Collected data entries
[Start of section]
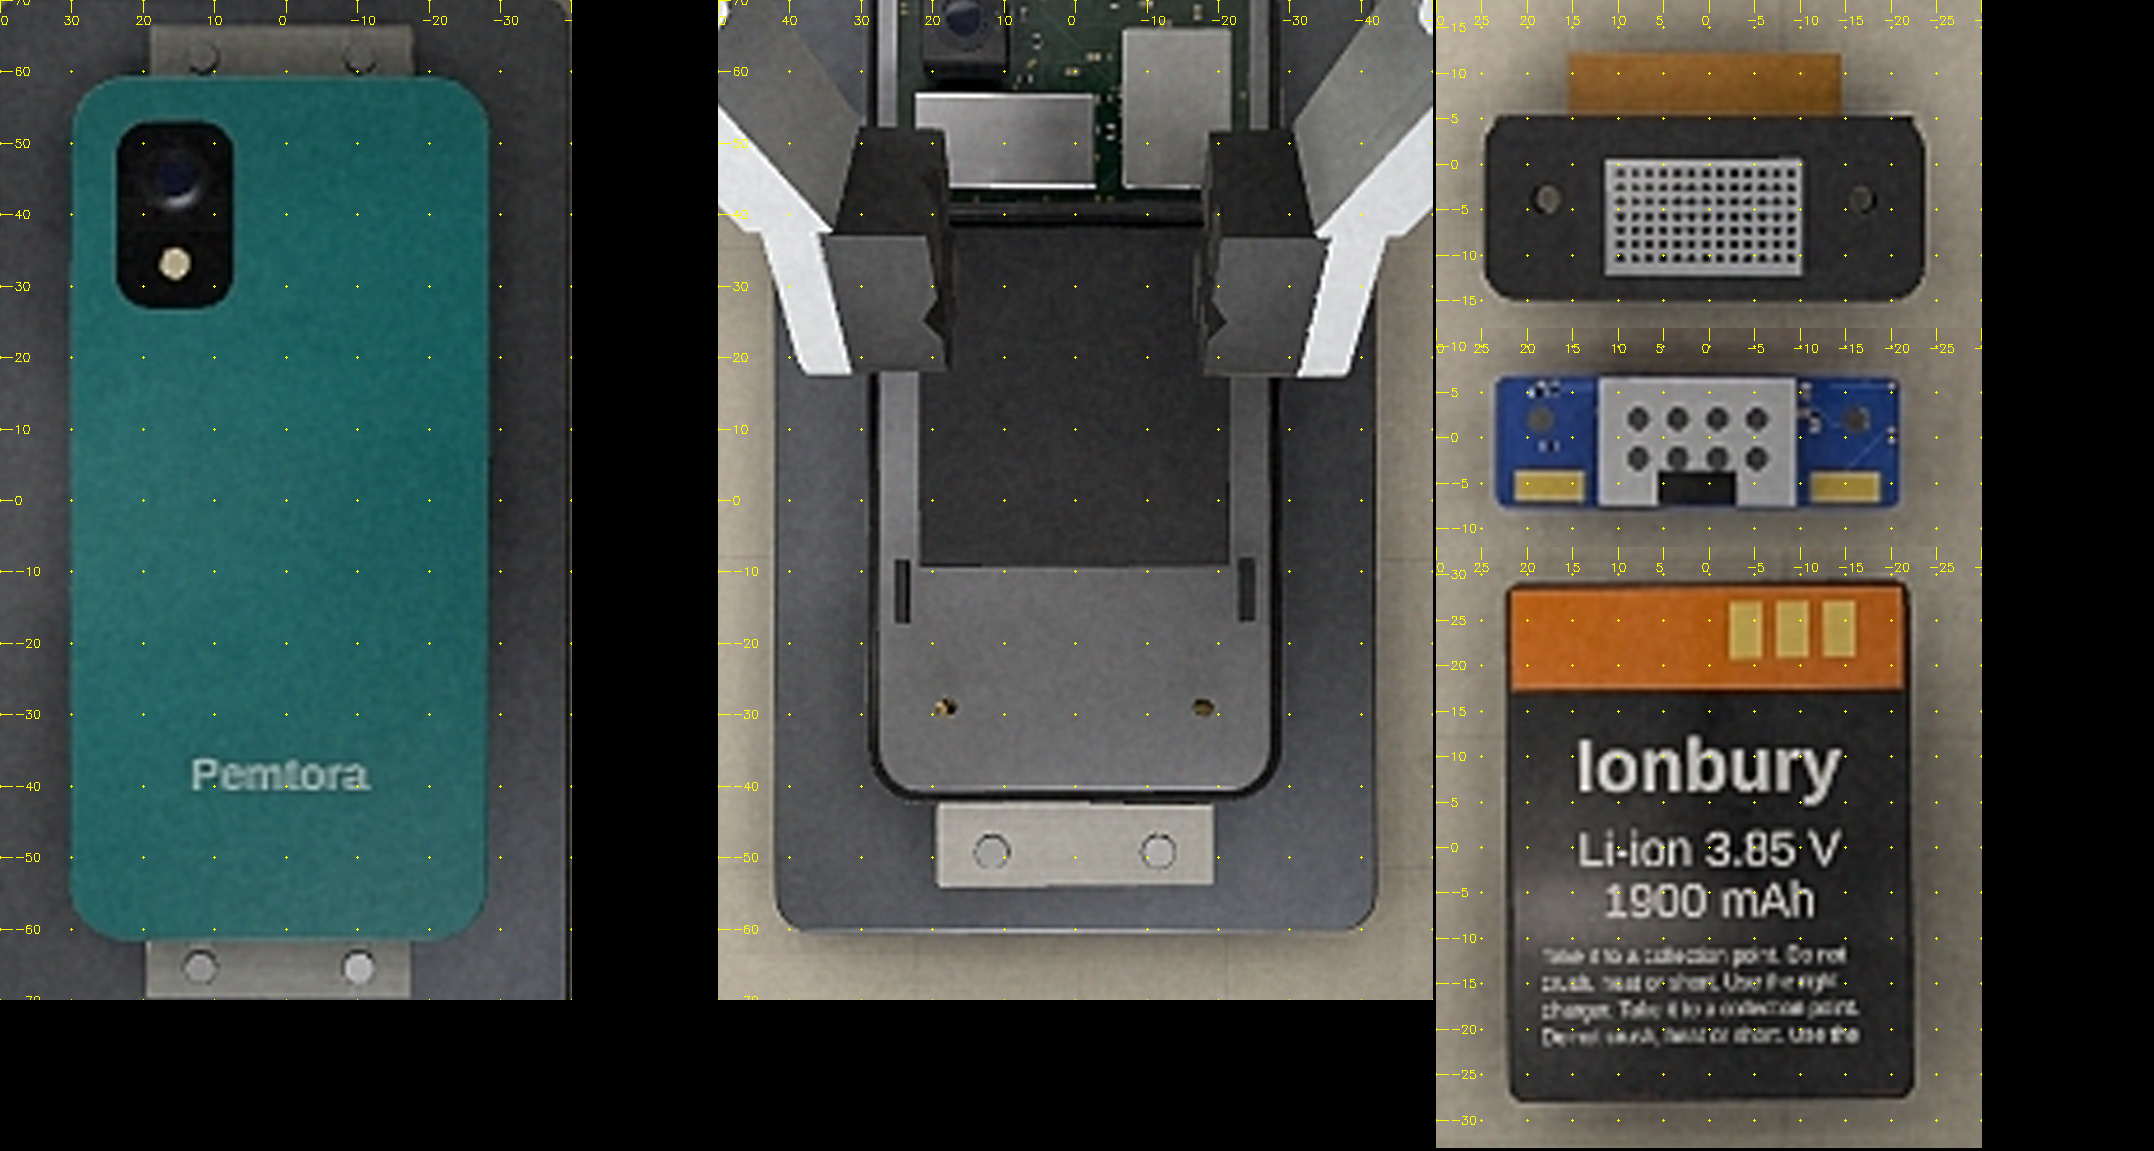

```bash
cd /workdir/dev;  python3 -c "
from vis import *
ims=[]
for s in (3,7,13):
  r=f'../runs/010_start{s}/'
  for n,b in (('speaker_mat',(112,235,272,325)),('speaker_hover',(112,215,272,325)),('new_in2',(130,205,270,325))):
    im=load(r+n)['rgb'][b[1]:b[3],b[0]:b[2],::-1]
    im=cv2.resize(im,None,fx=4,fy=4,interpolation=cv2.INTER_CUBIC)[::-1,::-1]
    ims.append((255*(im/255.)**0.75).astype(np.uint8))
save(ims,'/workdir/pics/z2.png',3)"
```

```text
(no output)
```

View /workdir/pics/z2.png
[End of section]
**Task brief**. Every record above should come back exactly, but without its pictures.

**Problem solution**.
```bash
cd /workdir/dev;  python3 -c "
from vis import *
ims=[]
for s in (3,7,13):
  r=f'../runs/010_start{s}/'
  for n,b in (('speaker_mat',(112,235,272,325)),('speaker_hover',(112,215,272,325)),('new_in2',(130,205,270,325))):
    im=load(r+n)['rgb'][b[1]:b[3],b[0]:b[2],::-1]
    im=cv2.resize(im,None,fx=4,fy=4,interpolation=cv2.INTER_CUBIC)[::-1,::-1]
    ims.append((255*(im/255.)**0.75).astype(np.uint8))
save(ims,'/workdir/pics/z2.png',3)"
```

```text
(no output)
```

View /workdir/pics/z2.png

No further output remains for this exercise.